22 outubro 2006

Paço Real de Alcochete e Álvaro Velho

Antiga vila, cuja origem se perde nas brumas do passado, sobranceira ao rio Tejo, ao seu imenso estuário que quase se assemelha ao mar oceano, Alcochete foi desde sempre uma terra privilegiada em águas, ares e vastos horizontes por onde as suas gentes desde sempre espraiaram os seus sonhos, as suas vidas.

A 31 de Maio de 1469 nascia em Alcochete o rei D. Manuel I, posteriormente cognominado "o venturoso". Da ligação à vila que o viu nascer pouco se sabe, porém, cremos que a mesma não se tenha limitado a um nascimento ocasional, mas antes desse nascimento tivesse surgido uma ligação afectiva mais duradoura, atestada pelo Paço Real que existiu então, ou já existiria antes do nascimento do soberano. Devido à sua situação geográfica, privilegiada pelos arejados espaços da sua malha urbana, e pela relativa proximidade a Lisboa, capital do Império, Alcochete constituía, sem dúvida, uma vila de eleição para residência temporal da Corte, principalmente em períodos de peste, que periodicamente assolavam a capital.

Em 1498, Vasco da Gama chegava à Índia comandando uma frota composta por três navios: S. Gabriel, S. Rafael e Bérrio.

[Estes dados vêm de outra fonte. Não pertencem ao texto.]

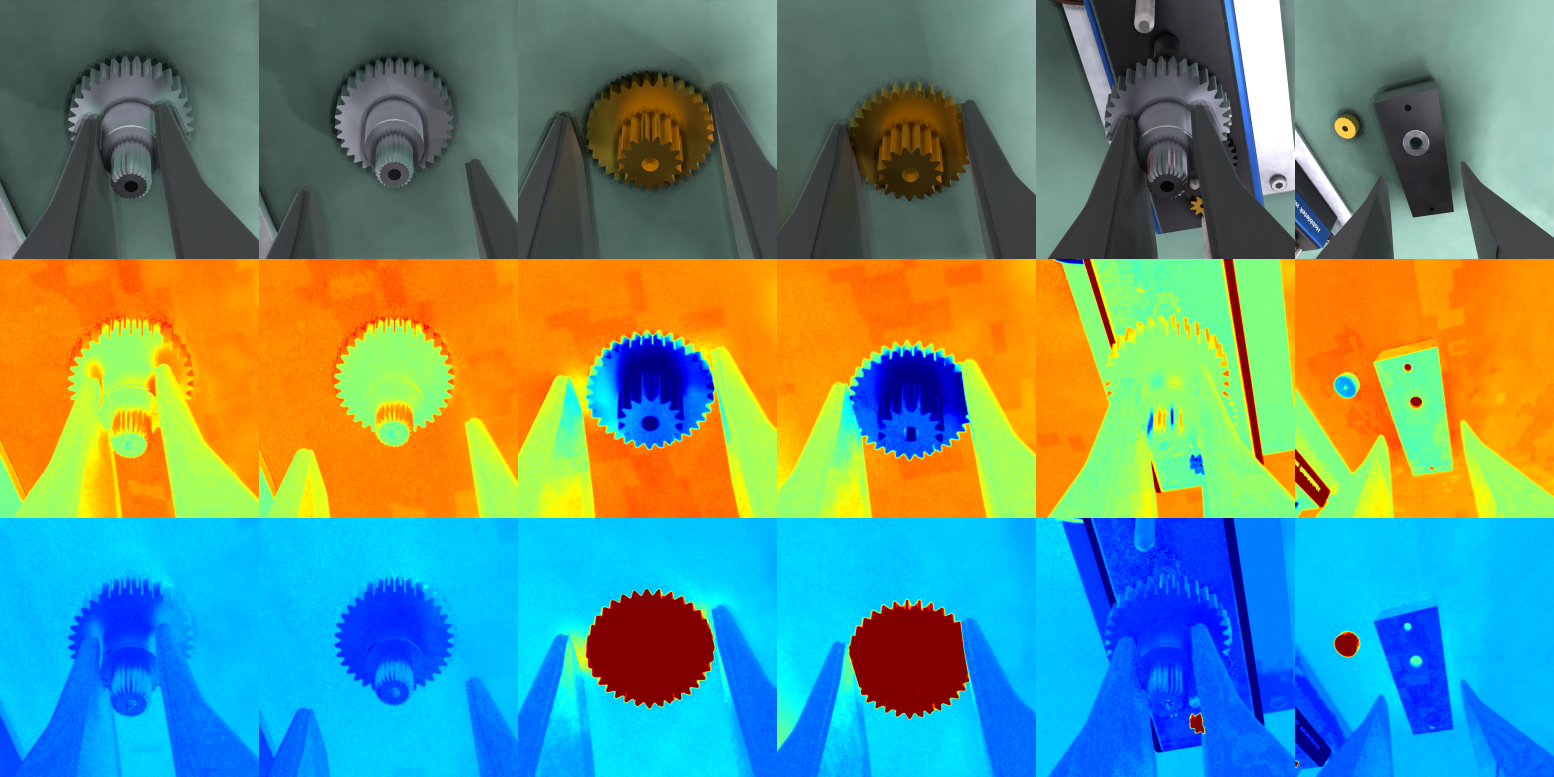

A Álvaro Velho caberia a tarefa de escrever o roteiro da viajem, personagem a quem vários historiadores e alguns curiosos atribuem como terra de nascimento, o Barreiro.Este mesmo Álvaro Velho a determinada altura no seu roteiro refere: «Esta vila de Melinde (…) está assentada ao longo de uma praia, a qual vila se quer parecer com Alcochete, e as casa são altas e mui bem caiadas e tem muitas janelas» (1).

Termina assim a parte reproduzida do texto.